Die Gesundheitsminister der Länder wollen nur die Hälfte der 50 Millionen bestellten Dosen des Schweinegrippe-Impfstoffs Pandemrix abnehmen. Bei einer einmaligen Schutzimpfung pro Person reiche diese Menge aus, erklärte das Thüringer Gesundheitsministerium am Mittwoch und bestätigte damit eine Meldung der Bielefelder Zeitung "Westfalen-Blatt". Am 7. Januar wollen die Länder mit dem Pharmakonzern Glaxo-Smith-Kline die Mengen neu aushandeln. Thüringen sitzt bis zum Jahreswechsel der Gesundheitsministerkonferenz vor, danach übernimmt Niedersachsen.

Bei der Bestellung von 50 Millionen Impfdosen sei man noch von einer Zweifach-Impfung ausgegangen, erklärte Staatssekretär Hartmut Schubert. Angesichts der milden Verläufe der Krankheit sei dies jedoch nicht notwendig. Thüringens Gesundheitsministerin Heike Taubert (SPD) hatte zuvor die Einkaufspolitik beim Impfstoff kritisiert. "Da hat die Bundesregierung die Länder erst gedrängt, möglichst viel Impfstoff zu bestellen, und als es Kritik gab, die Schuld den Länder zugeschoben. Da fühle ich mich schon veralbert." In künftigen Fällen müsse im Vorfeld geklärt werden, wer den Impfstoff bestellt und bezahlt und dann auch dafür die Verantwortung übernimmt.

Erst jüngst hatte Transparency International wegen der Schweinegrippe-Impfung schwere Vorwürfe gegen die Pharmaindustrie erhoben. Die Krankheit sei "katastrophenmäßig aufgebauscht" worden und habe sich als "Papiertiger entpuppt", sagte Anke Martiny, Vorstandsmitglied der Anti-Korruptions-Organisation.

Auf den Weiterkauf von Dosen an Drittländer setzen

Taubert regte an, für Pandemien einen Stufenplan zu entwickeln, mit dem besser auf die Entwicklung der Erreger reagiert werden könne. Dann könne auch anders mit den Herstellern verhandelt werden. Zurzeit setzten die Länder neben Vereinbarungen zur Rücknahme auch auf den Weiterverkauf von Impfdosen an Drittländer. Nötig sei aber nach wie vor auch die Bereitstellung in den Apotheken. "Wir erwarten im Februar und März noch eine dritte Welle der Schweingrippe", sagte die Ministerin.
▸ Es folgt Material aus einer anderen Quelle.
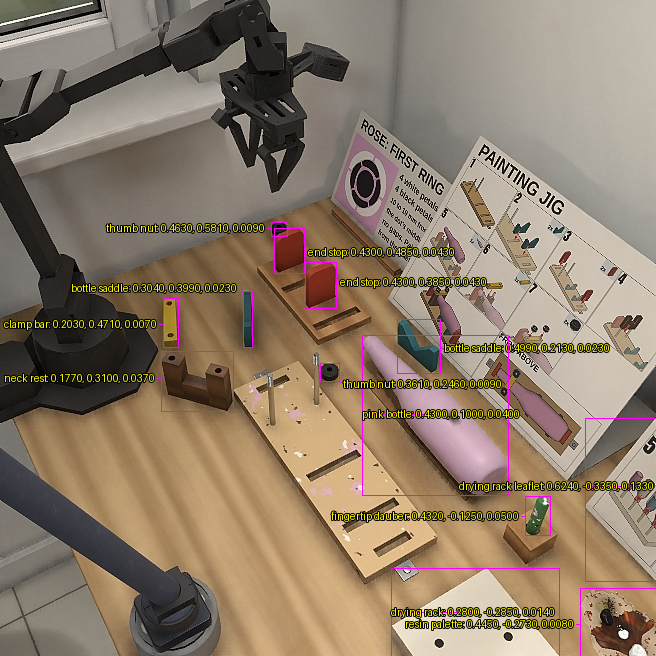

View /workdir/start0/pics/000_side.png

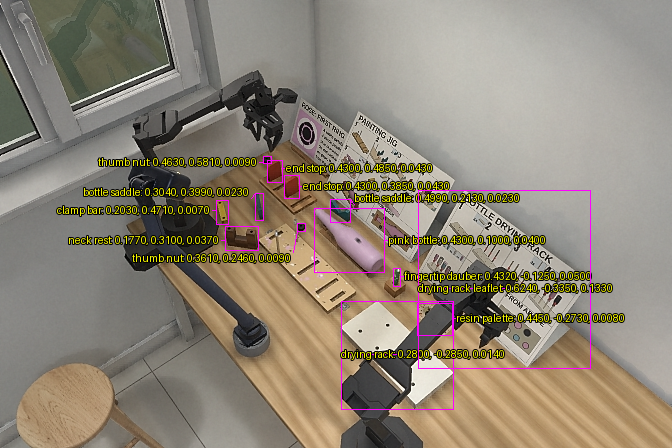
Bislang haben sich nach Schätzungen des Paul-Ehrlich-Instituts rund sechs Millionen Menschen in Deutschland gegen das H1N1-Virus immunisieren lassen. Anfang Dezember habe die Impfquote zwischen 4,7 und 6,7 Prozent gelegen, hieß es. Nach jüngsten Angaben des Berliner Robert-Koch-Instituts wurden in Deutschland bislang 132 Todesfälle in Verbindung mit der Schweinegrippe registriert. Die Gesamtzahl der H1N1-Erkrankungen liegt diesen Angaben zufolge bei rund 210.000. Die meisten Krankheitsfälle wurden bislang in Bayern gezählt (42.052), gefolgt von Nordrhein-Westfalen (38.011) und Baden-Württemberg (30.756).

Höhepunkt der Seuche noch nicht erreicht

Nach Einschätzung der Weltgesundheitsorganisation (WHO) ist die Schweinegrippe noch nicht überwunden. Vermutlich sei noch nicht einmal der Höhepunkt der Seuche erreicht, sagte WHO-Generaldirektorin, Margaret Chan, der Genfer Zeitung "Le Temps". Zumindest sei es für eine solche Prognose noch zu früh. Demnach könnten sich im Verlauf dieses Winters noch viele weitere Menschen mit dem H1N1-Virus infizieren.